Inconvénients de l'Insémination Artificielle

Charge de Travail Supplémentaire

La détection des chaleurs représente une contrainte importante pour les éleveurs. Elle nécessite une surveillance attentive du troupeau, souvent plusieurs fois par jour, à des moments où les animaux sont calmes et non perturbés par les activités agricoles. Hélène Boÿreau a cherché à mettre en évidence les principaux freins au développement de l'IA dans les systèmes allaitants. Sur 94 éleveurs interrogés, les principaux freins à la pratique de l'IA mis en évidence sont la charge de travail supplémentaire, le temps nécessaire à observer les vaches pour la détection des chaleurs, ainsi que la difficulté à détecter les chaleurs. En effet, la surveillance des chaleurs doit se faire lorsque le troupeau est calme, hors des horaires de paillage ou d'affouragement. C'est donc une astreinte en plus pour l'éleveur.

Coût

Le coût généré par l'IA intervient ensuite dans une moindre mesure « 61 % des éleveurs sont conscient que l'achat et l'entretien d'un taureau est susceptible d'avoir un coût plus élevé que la pratique de l'insémination artificielle avec de bons taux de gestation ». Il n'empêche que les objectifs élevés en termes de taux de réussite peuvent peser dans la balance. Le recours à l’insémination a un coût non négligeable. En plus du coût de la semence, il faut ajouter le coût de l’acte (insémination par tiers ou par l’éleveur). A contrario l’acte ne coûte « rien » avec un taureau. Dans ce cas de figure, il faut prendre en compte le coût d’achat de l’animal, ses frais réels d’élevage (charges courantes et fixes) et le temps passé au transfert des animaux (si saillie hors du troupeau). Il faut aussi prendre en compte les risques d’infertilité de l’animal et les risques de réformes anticipées (comportement, boiteries…). Avec les frais réels cumulés, l’insémination devient économiquement intéressante.
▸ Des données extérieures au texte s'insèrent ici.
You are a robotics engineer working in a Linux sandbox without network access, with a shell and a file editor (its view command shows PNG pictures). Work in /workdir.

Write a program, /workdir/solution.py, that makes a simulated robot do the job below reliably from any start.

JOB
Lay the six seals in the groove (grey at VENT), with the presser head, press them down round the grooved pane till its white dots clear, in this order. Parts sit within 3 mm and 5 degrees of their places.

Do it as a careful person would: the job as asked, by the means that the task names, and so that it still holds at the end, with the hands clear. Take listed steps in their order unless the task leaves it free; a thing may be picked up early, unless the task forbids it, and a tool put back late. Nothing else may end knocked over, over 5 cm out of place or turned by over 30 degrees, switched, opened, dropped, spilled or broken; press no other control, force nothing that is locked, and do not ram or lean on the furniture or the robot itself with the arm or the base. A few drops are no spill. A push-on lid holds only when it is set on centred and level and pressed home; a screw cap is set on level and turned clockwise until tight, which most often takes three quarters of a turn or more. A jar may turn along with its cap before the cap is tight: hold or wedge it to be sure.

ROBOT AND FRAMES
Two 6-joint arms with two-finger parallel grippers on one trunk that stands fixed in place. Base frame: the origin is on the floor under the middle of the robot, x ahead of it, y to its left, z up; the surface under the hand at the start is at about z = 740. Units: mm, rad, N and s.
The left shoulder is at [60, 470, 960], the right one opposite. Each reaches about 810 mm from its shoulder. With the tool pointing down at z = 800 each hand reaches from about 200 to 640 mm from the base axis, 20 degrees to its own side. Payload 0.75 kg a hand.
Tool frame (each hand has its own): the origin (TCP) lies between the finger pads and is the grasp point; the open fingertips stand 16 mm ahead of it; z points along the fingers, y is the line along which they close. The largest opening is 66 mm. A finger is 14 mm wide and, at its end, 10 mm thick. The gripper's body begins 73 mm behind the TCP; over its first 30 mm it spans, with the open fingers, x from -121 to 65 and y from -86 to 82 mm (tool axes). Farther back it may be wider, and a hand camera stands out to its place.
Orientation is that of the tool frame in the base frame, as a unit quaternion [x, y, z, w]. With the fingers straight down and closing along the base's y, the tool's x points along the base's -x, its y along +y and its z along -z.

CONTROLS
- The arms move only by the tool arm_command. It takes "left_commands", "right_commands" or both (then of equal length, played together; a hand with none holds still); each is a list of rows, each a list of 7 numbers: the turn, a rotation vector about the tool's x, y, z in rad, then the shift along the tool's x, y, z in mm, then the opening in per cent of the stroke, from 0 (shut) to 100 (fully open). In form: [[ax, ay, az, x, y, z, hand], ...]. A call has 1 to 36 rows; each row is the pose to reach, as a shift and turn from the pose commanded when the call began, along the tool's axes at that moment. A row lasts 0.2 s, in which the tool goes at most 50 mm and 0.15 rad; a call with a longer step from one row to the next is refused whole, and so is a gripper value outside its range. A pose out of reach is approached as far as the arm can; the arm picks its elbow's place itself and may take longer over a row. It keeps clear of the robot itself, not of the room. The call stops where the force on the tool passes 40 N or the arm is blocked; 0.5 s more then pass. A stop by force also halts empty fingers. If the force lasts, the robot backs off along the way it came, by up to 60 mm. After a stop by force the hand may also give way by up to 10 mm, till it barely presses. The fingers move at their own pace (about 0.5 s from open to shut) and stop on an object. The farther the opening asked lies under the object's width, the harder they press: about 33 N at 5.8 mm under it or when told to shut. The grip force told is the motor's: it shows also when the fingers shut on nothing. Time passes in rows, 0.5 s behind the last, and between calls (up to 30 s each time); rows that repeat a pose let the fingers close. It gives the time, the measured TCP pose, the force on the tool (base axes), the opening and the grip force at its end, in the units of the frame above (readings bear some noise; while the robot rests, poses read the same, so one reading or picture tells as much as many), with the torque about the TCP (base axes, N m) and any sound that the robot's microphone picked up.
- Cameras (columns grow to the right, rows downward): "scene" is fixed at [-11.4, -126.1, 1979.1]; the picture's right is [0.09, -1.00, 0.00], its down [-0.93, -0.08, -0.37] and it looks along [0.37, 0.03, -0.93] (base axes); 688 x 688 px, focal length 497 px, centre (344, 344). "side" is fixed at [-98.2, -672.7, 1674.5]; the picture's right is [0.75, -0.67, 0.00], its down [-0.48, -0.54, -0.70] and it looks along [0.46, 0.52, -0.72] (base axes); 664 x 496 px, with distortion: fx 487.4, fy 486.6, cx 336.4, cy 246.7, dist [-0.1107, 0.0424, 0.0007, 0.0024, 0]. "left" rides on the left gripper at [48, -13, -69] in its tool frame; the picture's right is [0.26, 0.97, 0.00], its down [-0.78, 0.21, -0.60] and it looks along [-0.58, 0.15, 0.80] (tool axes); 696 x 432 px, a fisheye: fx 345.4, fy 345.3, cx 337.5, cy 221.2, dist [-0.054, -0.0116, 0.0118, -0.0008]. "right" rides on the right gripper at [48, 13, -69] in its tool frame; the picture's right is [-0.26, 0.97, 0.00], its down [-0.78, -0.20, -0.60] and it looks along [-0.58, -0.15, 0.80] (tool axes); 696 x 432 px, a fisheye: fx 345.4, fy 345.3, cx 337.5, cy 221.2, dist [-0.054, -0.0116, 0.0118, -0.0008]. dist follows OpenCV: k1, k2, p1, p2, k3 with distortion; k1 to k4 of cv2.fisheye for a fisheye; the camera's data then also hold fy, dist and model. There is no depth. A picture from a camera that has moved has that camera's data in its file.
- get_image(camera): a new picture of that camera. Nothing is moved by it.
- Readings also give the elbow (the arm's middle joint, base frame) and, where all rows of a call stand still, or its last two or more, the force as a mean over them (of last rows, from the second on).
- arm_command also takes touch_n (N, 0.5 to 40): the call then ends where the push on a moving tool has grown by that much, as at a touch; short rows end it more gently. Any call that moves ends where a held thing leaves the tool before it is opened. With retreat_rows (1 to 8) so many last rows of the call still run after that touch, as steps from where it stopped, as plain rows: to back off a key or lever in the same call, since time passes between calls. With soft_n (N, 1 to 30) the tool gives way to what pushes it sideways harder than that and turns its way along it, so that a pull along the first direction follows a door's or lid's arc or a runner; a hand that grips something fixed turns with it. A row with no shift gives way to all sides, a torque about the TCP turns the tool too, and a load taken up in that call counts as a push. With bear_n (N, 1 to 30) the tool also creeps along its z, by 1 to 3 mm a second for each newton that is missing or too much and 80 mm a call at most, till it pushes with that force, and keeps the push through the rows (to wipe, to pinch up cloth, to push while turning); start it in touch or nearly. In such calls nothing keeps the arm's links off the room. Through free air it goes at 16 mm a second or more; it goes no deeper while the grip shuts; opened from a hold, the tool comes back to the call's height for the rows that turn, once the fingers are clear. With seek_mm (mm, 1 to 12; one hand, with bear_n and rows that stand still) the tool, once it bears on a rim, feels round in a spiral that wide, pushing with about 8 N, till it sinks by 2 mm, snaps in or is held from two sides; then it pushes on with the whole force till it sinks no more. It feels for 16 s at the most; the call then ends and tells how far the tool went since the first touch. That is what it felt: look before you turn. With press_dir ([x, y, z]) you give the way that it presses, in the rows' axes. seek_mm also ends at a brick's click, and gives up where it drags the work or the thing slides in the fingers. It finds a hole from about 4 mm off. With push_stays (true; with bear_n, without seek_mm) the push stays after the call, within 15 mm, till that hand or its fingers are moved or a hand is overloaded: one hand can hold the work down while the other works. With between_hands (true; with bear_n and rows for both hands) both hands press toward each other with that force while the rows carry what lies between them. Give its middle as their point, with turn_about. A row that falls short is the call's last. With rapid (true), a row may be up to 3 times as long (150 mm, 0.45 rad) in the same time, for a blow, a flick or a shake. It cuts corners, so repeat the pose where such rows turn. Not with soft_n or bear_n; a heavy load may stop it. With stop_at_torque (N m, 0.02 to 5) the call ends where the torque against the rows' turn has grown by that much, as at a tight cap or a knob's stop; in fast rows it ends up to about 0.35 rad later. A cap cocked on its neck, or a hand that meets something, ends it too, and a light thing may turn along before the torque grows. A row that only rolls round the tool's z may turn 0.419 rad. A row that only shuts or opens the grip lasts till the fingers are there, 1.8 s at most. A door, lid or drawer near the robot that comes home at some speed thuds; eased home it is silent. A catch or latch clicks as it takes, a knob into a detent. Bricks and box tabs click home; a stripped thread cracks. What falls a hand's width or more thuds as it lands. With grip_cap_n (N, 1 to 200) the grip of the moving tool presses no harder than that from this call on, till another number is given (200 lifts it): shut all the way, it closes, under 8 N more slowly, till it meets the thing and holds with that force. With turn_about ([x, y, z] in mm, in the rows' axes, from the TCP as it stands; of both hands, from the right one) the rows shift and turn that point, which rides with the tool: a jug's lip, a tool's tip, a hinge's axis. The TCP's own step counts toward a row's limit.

Lire aussi: Innovations en insémination bovine

Compatibilité avec les Systèmes d'Élevage

L'IA peut être moins pratique dans certains systèmes d'élevage, notamment les systèmes pâturants avec vêlages de printemps, où la détection des chaleurs doit se faire au pâturage. Dans un contexte d'augmentation des troupeaux et de stratégie de réduction des coûts, beaucoup d'éleveurs développent les systèmes pâturants. Avec des vêlages de printemps, la détection des chaleurs doit se faire au pâturage.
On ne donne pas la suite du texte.